To identify HDAC9-associated functional pathways, we performed GO term enrichment analysis. As shown in figure 5B, with regard to biological processes, HDAC9-associated transcripts were enriched in pathways associated with immune system processes (particularly the innate response), drug responses, neuronal differentiation, and circadian rhythms. Further analysis revealed that the translation of a group of transcripts responsible for inflammatory responses and antigen recognition was changed in Hdac9^-/- DCs compared with in wild-type DCs (figure 5C). Conversely, the translation of costimulatory or inhibitory molecules and cytokines was not significantly altered in Hdac9^-/- DCs (data not shown). These data suggest that HDAC9 extensively regulates DC immune functions. Specifically, the transcription of GATA3, which is generally identified as T cell-specific, was dramatically upregulated in DCs with HDAC9 deficiency, as also shown in figure 2C. This indicates that HDAC9 may participate in the regulation of DC differentiation from common myeloid and lymphoid progenitor cells.

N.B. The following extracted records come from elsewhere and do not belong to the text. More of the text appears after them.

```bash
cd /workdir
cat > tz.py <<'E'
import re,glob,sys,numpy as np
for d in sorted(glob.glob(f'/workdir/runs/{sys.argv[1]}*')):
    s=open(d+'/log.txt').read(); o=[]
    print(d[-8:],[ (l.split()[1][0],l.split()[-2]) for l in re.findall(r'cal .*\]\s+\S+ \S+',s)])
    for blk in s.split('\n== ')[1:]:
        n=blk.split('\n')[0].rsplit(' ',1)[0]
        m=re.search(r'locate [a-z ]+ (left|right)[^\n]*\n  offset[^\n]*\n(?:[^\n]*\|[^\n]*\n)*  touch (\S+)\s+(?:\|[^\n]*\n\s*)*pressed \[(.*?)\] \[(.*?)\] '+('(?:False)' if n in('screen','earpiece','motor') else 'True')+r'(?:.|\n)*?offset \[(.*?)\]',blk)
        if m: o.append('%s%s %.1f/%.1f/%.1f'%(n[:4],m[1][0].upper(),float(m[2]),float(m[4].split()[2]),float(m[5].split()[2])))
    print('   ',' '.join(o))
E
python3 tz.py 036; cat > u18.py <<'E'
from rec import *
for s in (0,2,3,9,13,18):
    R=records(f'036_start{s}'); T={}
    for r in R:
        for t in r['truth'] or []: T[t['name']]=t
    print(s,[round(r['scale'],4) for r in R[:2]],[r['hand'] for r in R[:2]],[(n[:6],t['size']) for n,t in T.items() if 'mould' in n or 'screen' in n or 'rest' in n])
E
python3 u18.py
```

To examine the effects of HDAC9 expression on the human TME, we collected tissue sections from patients with non-small cell lung cancer and performed immunohistochemical staining for CD8 and HDAC9. Consistent with the observations in mouse models, patients with low HDAC9 expression in the tumor stroma tended to have a lower number of CD8⁺ cells than patients with high HDAC9 expression (online supplementary figure S5, figure 6). The mean intensity of HDAC9 in the stroma was positively correlated with the number of CD8⁺ cells, indicating that low HDAC9 expression might control the amount of T cells in the non-inflamed TME.